Evaporation in Tropical & Humid Climates
High heat but high humidity changes the evaporation picture in the tropics — and makes algae and water quality as important as water loss.
The tropics flip the usual intuition: it is hot, but it is also humid, and humidity suppresses evaporation. Because the rate is driven by the vapour-pressure deficit — not temperature alone — humid tropical air, already near saturation, pulls moisture off the surface more slowly than dry desert air at the same temperature. Annual loss is real but humidity-limited (often 1,200–1,800 mm), and warming is increasing it for small storages (Aminzadeh et al., 2024).
What works best here
In the tropics, the case for covering is often as much about water quality as water loss. Year-round warmth and sunlight drive algae, so light-blocking modular floating covers, geomembrane covers and suspended covers deliver a large algae-control benefit on top of evaporation savings — see how covers help with algae.
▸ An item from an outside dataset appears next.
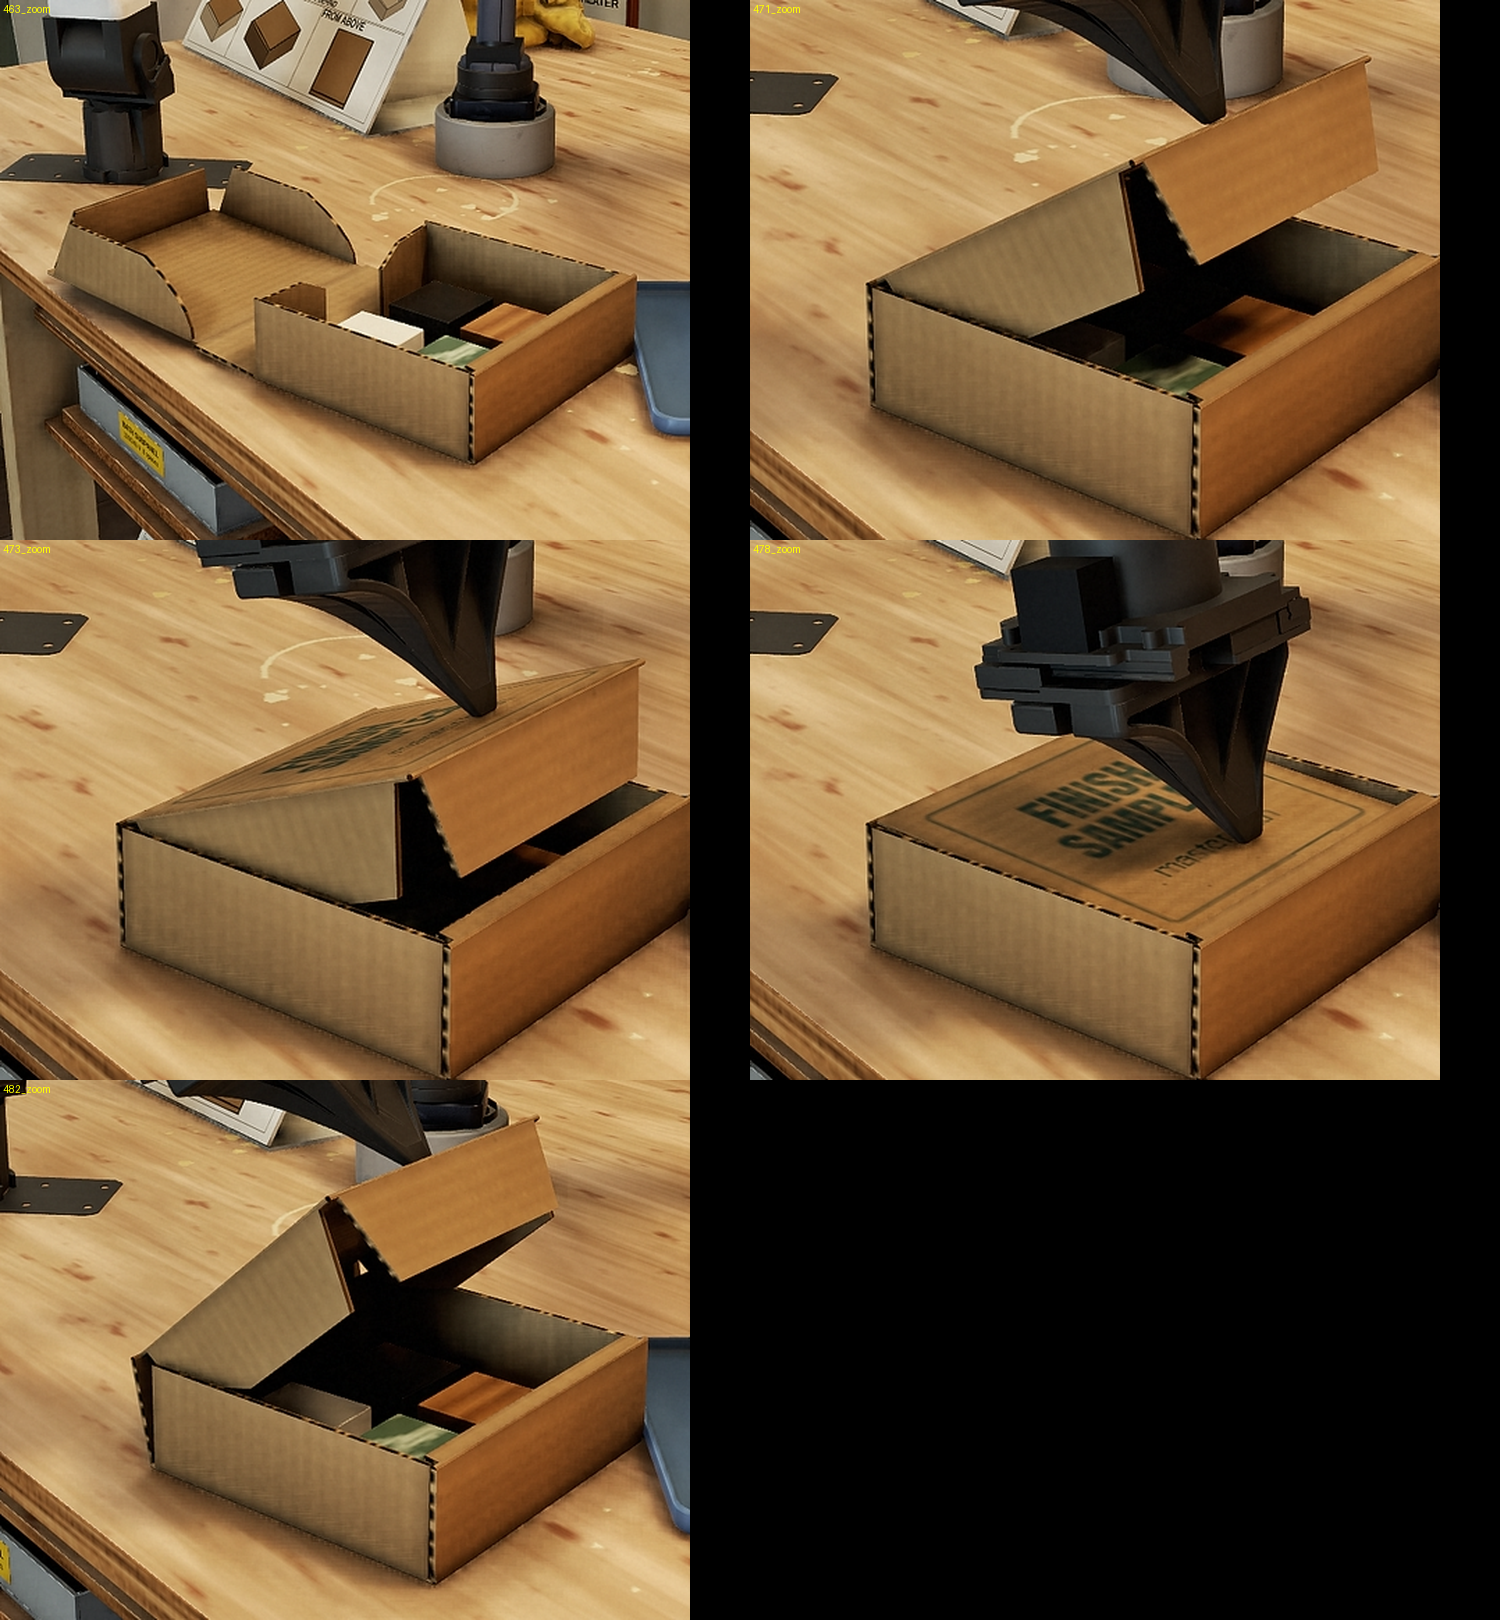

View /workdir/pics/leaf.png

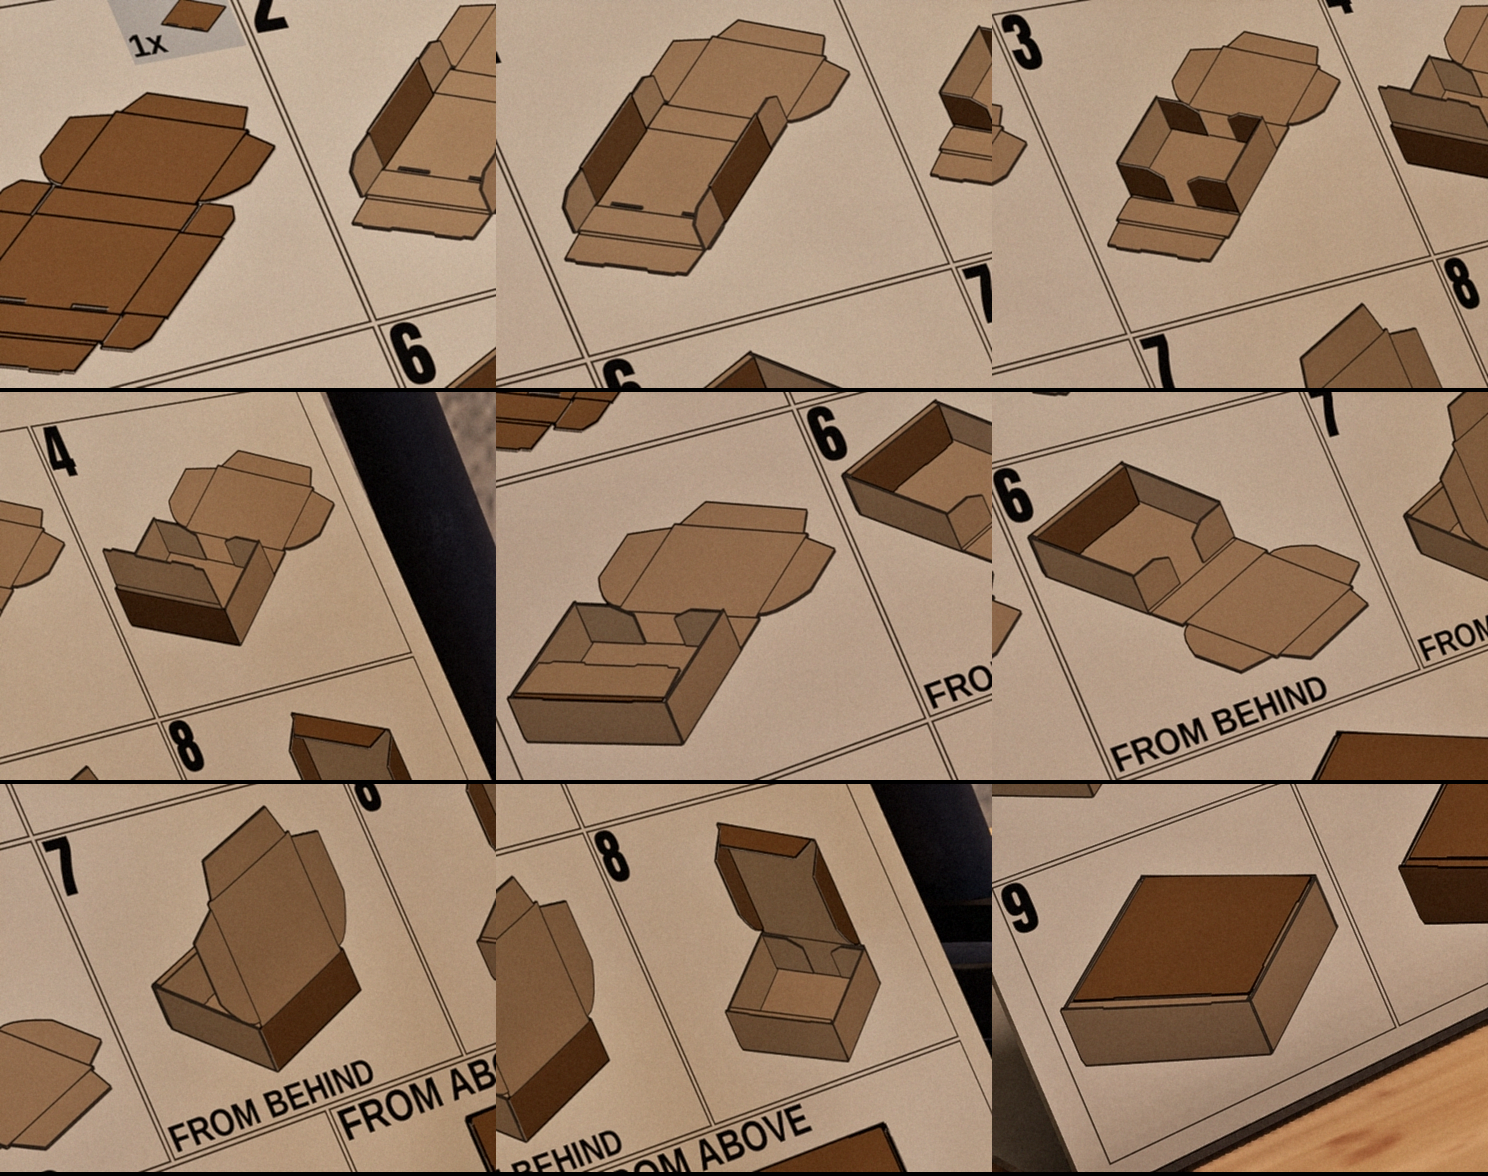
Low-cost biological options such as duckweed can suit small, sheltered ponds, though they carry oxygen and ecology trade-offs.
What to watch
Heavy seasonal rainfall is the catch: covers must shed or pass rainwater, and chemical monolayers are quickly disrupted by rain, so they are a poor fit. Because radiation is high, the energy-budget method is a sound way to estimate loss where humidity makes simple deficit-based estimates uncertain.